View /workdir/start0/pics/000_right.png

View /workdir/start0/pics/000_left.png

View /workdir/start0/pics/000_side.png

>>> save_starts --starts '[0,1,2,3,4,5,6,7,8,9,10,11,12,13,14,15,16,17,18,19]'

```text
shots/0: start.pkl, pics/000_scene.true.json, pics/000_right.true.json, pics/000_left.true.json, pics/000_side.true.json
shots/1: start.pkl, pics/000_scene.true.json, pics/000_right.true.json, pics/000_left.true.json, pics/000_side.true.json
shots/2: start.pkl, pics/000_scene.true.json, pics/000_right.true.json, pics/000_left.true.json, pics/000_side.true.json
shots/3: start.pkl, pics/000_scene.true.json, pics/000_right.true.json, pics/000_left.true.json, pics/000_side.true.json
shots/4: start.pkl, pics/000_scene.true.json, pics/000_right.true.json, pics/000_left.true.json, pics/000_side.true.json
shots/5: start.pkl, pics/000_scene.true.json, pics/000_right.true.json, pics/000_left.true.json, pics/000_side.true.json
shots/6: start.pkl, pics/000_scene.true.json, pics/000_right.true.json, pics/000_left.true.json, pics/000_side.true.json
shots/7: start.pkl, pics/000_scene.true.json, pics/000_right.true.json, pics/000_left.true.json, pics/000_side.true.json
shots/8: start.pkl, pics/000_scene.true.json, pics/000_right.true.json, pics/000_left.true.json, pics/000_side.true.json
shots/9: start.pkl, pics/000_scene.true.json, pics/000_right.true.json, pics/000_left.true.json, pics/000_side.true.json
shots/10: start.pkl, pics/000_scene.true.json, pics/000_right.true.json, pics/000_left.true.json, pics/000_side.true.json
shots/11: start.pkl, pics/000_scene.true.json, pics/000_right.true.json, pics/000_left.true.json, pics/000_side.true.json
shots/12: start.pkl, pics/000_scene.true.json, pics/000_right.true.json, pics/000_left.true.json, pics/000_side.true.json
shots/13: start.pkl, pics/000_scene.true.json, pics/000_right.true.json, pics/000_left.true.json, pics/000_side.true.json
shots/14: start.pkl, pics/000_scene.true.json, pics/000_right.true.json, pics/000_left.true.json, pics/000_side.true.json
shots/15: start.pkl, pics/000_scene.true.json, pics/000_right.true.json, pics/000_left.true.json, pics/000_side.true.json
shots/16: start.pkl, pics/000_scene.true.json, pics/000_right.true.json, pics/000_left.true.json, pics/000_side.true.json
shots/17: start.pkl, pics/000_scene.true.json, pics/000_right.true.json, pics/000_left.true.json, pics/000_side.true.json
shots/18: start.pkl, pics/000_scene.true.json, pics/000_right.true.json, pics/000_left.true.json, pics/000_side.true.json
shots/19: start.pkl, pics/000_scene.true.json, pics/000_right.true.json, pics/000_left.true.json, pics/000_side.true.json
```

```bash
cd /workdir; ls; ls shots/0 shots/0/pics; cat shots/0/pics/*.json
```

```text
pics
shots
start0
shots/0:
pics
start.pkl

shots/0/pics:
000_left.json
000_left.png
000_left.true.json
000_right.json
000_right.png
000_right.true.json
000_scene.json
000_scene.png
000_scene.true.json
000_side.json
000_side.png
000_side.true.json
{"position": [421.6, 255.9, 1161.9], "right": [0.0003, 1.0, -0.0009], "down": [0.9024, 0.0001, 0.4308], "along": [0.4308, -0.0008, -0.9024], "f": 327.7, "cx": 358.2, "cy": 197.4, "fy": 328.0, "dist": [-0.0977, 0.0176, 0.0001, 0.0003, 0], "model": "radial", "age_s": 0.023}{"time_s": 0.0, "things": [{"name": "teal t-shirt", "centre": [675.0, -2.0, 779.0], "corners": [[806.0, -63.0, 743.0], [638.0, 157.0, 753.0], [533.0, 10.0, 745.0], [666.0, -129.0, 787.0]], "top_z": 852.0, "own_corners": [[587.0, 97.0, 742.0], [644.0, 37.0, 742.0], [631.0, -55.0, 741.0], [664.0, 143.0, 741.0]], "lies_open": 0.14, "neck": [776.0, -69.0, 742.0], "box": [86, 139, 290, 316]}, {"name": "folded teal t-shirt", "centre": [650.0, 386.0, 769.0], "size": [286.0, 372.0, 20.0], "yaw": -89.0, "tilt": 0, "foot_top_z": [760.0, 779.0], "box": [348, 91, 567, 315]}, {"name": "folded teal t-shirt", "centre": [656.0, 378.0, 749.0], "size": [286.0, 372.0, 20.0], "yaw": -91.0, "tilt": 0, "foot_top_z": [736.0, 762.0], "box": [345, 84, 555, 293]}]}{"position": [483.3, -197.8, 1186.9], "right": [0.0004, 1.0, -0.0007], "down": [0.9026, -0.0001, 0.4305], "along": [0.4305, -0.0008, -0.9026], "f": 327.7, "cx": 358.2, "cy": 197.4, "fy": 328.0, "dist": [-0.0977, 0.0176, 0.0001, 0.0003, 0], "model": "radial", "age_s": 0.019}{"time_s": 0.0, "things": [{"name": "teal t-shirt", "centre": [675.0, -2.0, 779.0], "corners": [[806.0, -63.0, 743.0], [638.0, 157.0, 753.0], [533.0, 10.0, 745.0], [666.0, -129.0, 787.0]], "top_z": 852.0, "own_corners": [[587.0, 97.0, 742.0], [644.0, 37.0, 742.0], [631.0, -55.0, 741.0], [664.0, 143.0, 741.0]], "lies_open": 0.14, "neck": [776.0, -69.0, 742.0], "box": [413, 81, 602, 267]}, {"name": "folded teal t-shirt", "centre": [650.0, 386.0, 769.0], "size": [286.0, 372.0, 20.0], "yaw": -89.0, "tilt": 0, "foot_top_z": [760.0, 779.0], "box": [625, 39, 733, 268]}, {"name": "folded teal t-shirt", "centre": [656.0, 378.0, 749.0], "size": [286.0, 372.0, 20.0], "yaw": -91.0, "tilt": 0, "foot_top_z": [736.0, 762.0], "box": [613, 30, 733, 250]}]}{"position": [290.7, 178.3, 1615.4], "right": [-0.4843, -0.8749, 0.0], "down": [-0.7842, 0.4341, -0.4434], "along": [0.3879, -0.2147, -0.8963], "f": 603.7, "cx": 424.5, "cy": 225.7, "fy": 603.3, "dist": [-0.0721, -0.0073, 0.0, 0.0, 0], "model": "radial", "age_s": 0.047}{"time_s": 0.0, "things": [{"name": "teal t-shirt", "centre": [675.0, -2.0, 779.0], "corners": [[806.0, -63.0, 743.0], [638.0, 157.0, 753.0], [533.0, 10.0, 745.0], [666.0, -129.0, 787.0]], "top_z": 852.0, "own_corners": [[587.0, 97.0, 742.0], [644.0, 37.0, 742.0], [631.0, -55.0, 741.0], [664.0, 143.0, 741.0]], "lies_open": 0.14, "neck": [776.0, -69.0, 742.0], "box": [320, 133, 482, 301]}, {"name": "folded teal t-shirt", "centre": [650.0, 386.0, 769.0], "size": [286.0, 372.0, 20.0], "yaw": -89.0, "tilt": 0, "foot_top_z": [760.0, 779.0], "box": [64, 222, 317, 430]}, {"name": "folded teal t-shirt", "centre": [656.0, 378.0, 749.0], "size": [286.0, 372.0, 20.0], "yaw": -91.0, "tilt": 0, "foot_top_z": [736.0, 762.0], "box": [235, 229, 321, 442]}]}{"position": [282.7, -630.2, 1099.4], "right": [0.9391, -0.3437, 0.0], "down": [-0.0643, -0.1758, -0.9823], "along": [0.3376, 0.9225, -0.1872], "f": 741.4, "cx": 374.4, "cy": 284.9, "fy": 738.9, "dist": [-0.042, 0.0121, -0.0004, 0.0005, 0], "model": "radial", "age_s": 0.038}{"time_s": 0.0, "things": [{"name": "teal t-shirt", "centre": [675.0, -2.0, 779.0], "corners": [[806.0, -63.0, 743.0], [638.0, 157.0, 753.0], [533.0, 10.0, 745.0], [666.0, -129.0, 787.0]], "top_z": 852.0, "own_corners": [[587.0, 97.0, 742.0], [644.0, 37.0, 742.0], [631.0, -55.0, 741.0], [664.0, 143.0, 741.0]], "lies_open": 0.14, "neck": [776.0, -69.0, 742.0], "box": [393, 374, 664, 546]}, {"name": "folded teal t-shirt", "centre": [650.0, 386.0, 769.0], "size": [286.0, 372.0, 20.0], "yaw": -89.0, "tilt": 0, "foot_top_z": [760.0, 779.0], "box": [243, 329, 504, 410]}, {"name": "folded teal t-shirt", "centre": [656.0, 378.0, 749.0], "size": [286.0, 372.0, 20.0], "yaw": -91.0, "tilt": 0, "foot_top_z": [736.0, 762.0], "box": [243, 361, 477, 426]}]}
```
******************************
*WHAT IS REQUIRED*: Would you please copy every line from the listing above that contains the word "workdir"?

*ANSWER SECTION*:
View /workdir/start0/pics/000_right.png
View /workdir/start0/pics/000_left.png
View /workdir/start0/pics/000_side.png
cd /workdir; ls; ls shots/0 shots/0/pics; cat shots/0/pics/*.json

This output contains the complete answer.